At the top is the Brexit?



"We believe in British excellence, so it's easy for us to delude ourselves that we have James Bond, that our intelligence service is the best," says Polt.

"But Bond is a fictional character, and as for the intelligence service, the empire, that is no longer the reality. As for the Brexit - I opposed it. In fact, when we finally realize that we are no longer the strongest power in the world, and have not been for many years, then we can return to normal life." .



But of course here there is a certain contradiction between Ken Pollet the sober observer of his country, and Ken Polt the popular writer in the whole world, who recreates the glory days of his country.

Whether in the construction of resilient cathedrals, in books describing, among other things, the rise of the trade unions dear to his heart, in the plots of a Welsh family during the twentieth century, and of course in the spies plotted in World War II and after, when Britain had a historic role to play.

As always, literature is more interesting and better than reality - certainly when it comes to the book "Evening and Morning", which describes those days, when the Vikings raided the shores of Europe, and Anglo Saxons and Normans began to build, hesitantly, a new society, a new culture on a fairly small island.

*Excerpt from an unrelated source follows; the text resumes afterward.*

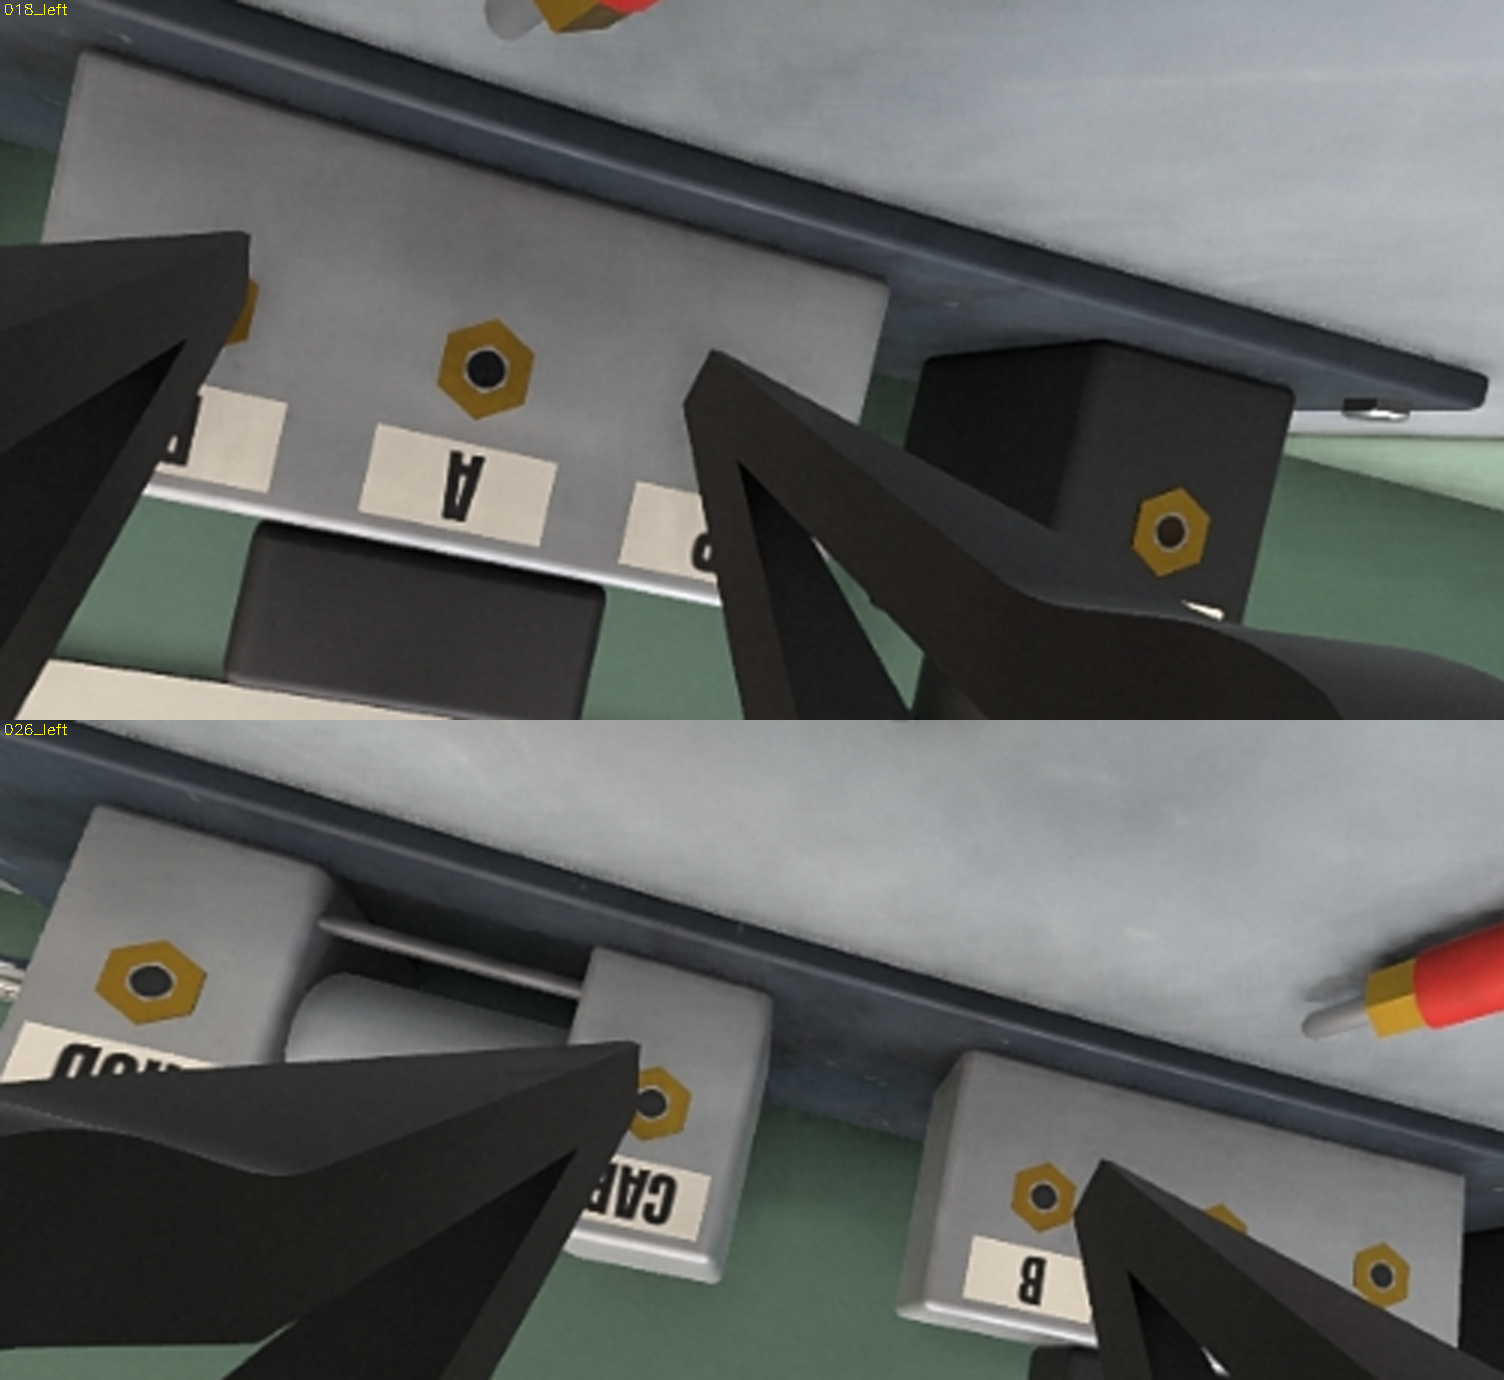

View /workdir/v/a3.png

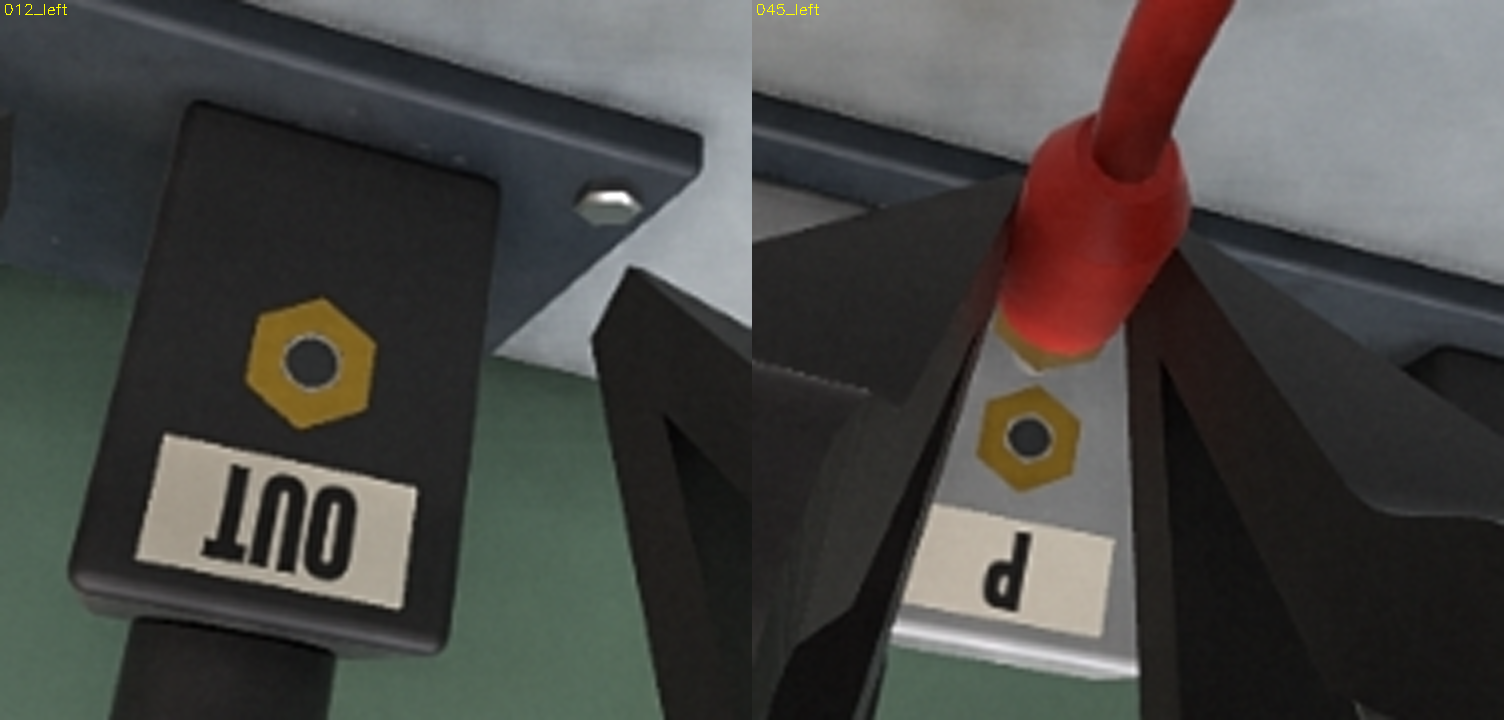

The whole.

  • Share on Facebook

  • Share on WhatsApp

  • Share on general

  • Share on general

  • Share on Twitter

  • Share on Email

0 comments

Source: walla

All tech articles on 2021-03-27

You may like

Trends 24h

Latest

© Communities 2019 - Privacy

The information on this site is from external sources that are not under our control.
The inclusion of any links does not necessarily imply a recommendation or endorse the views expressed within them.